L'activité partielle permet à une entreprise de déclarer ses employés en chômage partiel. L'Etat couvre alors les salaires à hauteur de 70%, ce qui n’exclut évidemment pas les employeurs de payer les 30% restants. Ainsi, les intermittent.e.s qui devait normalement travailler sur la période pendant laquelle les salles sont fermées devraient voir leur cachets honorés au strict minimum, un minimum qui fut annoncé hier : 7 heures -à mettre en perspective avec les 12 heures journalières normalement cumulées pour les artistes. Mais, car il y a toujours un mais, cela implique encore que les entreprises jouent le jeu, ce qui n'est pas le cas partout. On apprend ainsi dans un article de Guy Dutheil pour Le Monde que la direction du célèbre parc d'attractions Disneyland Paris, à la date du 1er Avril (toujours un parfait sens du timing), a envoyé un courriel au 350 intermittent.e.s prévu.e.s pour des exploitations jusqu'au mois de juin afin de leur demander d'accepter « la rupture anticipée d’un commun accord [du] contrat de travail à compter du premier avril 2020 ». On apprend également que quelques jours plus tôt, les CastManagers de cette firme ont appelé nombre d'intermittent.e.s pour les inviter à accepter cette future demande, sous peine d'être radié du réseau Disney. Il va sans dire que pour beaucoup, ces contrats représentent un nombre d'heures exceptionnelles et irremplaçables. Heureusement que Disney+ est sorti pour les occuper.

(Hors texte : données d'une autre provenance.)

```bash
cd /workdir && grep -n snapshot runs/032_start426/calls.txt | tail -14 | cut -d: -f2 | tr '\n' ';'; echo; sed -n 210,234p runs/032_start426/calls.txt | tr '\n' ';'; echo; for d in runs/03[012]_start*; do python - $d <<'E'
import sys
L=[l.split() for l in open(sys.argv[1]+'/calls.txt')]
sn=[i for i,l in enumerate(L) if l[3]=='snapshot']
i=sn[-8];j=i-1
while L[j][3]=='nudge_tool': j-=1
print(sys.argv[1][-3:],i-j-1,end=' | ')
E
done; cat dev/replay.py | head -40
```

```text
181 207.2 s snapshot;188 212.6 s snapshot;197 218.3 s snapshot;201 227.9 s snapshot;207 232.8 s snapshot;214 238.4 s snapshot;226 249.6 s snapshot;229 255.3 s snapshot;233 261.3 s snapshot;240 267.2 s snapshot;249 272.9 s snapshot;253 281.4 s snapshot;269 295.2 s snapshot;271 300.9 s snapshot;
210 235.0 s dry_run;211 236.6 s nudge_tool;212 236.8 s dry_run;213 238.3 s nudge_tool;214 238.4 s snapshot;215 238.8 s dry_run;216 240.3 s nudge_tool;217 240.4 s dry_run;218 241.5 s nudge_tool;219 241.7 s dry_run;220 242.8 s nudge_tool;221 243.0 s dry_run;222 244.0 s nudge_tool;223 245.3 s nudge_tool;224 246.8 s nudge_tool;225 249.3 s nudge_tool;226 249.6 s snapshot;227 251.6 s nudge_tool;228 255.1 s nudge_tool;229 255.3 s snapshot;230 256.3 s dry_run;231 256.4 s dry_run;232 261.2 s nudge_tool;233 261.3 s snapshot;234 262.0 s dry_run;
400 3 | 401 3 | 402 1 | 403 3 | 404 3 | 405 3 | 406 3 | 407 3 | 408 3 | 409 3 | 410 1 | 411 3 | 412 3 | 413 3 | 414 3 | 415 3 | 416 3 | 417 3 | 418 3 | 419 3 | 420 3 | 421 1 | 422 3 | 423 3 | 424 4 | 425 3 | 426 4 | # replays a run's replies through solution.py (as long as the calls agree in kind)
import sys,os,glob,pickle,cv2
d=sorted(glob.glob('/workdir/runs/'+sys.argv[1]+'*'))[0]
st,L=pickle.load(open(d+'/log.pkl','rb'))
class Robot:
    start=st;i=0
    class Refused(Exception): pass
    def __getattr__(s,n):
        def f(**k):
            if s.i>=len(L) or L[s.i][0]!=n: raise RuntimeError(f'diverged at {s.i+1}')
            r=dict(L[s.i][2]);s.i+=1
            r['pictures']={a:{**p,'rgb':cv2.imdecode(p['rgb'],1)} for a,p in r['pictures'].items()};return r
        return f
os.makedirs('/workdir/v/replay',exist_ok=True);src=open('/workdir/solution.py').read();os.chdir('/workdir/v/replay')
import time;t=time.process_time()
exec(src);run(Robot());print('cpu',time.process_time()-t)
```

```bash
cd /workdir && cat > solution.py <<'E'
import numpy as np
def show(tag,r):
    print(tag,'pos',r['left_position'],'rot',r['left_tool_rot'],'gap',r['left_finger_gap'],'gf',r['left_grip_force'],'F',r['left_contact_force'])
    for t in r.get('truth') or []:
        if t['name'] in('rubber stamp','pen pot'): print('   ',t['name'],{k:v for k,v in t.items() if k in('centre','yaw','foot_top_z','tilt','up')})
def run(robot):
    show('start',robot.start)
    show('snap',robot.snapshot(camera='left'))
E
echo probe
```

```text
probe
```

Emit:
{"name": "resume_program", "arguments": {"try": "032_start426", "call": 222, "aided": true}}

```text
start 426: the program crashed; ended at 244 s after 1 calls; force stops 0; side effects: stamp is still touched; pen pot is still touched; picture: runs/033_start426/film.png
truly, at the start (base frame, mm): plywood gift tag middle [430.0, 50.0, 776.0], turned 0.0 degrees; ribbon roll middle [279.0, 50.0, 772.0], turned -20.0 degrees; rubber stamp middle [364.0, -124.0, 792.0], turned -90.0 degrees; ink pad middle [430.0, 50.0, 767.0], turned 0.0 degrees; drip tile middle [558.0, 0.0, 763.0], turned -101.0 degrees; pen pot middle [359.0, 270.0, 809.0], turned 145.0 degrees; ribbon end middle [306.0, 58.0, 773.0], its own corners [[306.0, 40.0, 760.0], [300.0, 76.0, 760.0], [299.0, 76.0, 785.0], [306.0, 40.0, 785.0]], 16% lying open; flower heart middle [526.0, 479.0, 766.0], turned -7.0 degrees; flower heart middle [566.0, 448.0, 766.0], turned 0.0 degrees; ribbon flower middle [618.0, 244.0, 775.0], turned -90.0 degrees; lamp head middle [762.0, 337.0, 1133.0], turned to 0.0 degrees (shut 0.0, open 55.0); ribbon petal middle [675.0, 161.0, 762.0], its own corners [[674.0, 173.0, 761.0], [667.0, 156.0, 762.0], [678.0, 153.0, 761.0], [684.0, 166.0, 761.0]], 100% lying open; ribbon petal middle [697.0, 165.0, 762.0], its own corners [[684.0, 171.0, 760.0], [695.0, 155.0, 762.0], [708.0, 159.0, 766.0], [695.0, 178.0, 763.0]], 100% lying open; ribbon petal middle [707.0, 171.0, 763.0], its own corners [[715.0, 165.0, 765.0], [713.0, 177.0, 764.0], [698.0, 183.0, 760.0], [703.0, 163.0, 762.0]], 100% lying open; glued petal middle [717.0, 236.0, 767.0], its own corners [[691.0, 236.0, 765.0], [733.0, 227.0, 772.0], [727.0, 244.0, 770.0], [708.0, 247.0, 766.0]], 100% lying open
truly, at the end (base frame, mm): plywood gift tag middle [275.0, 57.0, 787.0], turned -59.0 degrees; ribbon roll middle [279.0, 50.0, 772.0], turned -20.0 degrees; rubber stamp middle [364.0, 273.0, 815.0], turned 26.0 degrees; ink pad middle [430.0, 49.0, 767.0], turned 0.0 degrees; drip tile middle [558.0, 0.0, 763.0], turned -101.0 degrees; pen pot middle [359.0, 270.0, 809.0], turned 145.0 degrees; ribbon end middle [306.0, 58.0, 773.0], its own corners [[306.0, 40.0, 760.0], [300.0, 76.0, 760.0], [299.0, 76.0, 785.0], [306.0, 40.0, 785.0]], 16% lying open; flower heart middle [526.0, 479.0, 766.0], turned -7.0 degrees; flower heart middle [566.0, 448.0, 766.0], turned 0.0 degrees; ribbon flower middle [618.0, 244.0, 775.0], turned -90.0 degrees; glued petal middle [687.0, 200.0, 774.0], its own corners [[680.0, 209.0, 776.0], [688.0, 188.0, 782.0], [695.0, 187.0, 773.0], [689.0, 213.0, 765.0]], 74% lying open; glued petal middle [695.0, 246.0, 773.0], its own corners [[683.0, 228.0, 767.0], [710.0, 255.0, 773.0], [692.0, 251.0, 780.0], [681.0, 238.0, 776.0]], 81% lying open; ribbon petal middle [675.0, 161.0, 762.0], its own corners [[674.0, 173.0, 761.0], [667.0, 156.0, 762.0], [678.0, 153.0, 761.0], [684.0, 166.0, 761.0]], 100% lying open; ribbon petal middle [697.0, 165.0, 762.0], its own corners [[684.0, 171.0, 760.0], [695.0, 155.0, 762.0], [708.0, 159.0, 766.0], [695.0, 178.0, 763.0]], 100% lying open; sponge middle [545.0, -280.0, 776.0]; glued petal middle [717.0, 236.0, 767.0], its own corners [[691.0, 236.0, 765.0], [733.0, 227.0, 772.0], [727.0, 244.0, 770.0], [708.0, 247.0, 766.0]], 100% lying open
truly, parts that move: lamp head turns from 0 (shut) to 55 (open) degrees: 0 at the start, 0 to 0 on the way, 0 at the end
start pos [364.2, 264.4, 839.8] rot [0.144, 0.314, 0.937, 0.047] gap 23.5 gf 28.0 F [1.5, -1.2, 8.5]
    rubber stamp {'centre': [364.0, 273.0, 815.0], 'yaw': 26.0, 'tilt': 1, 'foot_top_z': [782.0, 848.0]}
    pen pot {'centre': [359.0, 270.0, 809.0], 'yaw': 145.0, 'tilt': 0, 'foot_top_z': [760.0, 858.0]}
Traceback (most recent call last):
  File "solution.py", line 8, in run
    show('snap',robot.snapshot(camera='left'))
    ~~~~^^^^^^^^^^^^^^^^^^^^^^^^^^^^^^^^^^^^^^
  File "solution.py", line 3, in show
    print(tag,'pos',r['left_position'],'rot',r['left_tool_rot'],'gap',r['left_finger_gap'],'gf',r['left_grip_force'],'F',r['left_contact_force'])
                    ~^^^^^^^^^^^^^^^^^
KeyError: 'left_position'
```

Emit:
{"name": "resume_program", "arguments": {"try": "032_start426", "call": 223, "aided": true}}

Heureusement, cet exemple ne représente pas l'ensemble du monde du spectacle et les initiatives solidaires se mettent en place. Audiens, le CNC et les DRAC sont actuellement en relation avec le ministère pour trouver comment sauver le plus de monde possible. Mais la réalité sur le terrain est dramatique et c'est maintenant tout une saison culturelle qui s'envole. Pour beaucoup de festivals, les frais de cet été sont déjà engagés. Olivier Py, directeur du Festival d'Avignon, enjoint dans une lettre ouverte le gouvernement de se positionner sur l'annulation ou non des événements de la saison estivale. Pour une raison simple : les frais engagés ne peuvent être renégociés si l’État ne statue pas sur la tenue des événements. Dans l'attente, les banques et assurances refusent toute renégociation budgétaire, certaines compagnies annulent, d'autres pas, certaines personnes ont contracté le virus ; en bref, la tenue des événements de cet été est plus qu'incertaine, ce qui est dramatique dans la mesure où c'est la saison lors de laquelle la majeure partie des quotas d'heures sont atteints. Au regard du précipice qui s'annonce, l'aide de l'Etat paraît bien dérisoire, mais -soyons francs- à quoi nous attendions-nous ? Il n'est plus question d'amateurisme, mais bien d'inconscience. Malgré les nombreuses questions de l'intersyndicale, les réponses sont données au compte-gouttes ; la question du GUSO (Guichet Unique du Spectacle Occasionnel) n'est toujours pas réglée, de même que la question des interventions en milieu scolaire. Parmi les événements à venir, beaucoup on déjà été annulés tandis que d'autres espèrent toujours voir leurs dates reportées. « C'est le flou total » entend-on un peu partout. Le report des échéances ne change rien au fait que la reprise des activités semble impossible à anticiper. Encore et toujours, le ministère communique peu, si ce n'est pour remercier les gens qui souffrent. Le décret d'application des mesures annoncés n'a toujours pas été promulgué ; difficile de savoir véritablement comment tout ceci va finir. Finalement, on reconnaît bien la méthode Riester, qui brillait déjà par son absence avant la crise sanitaire.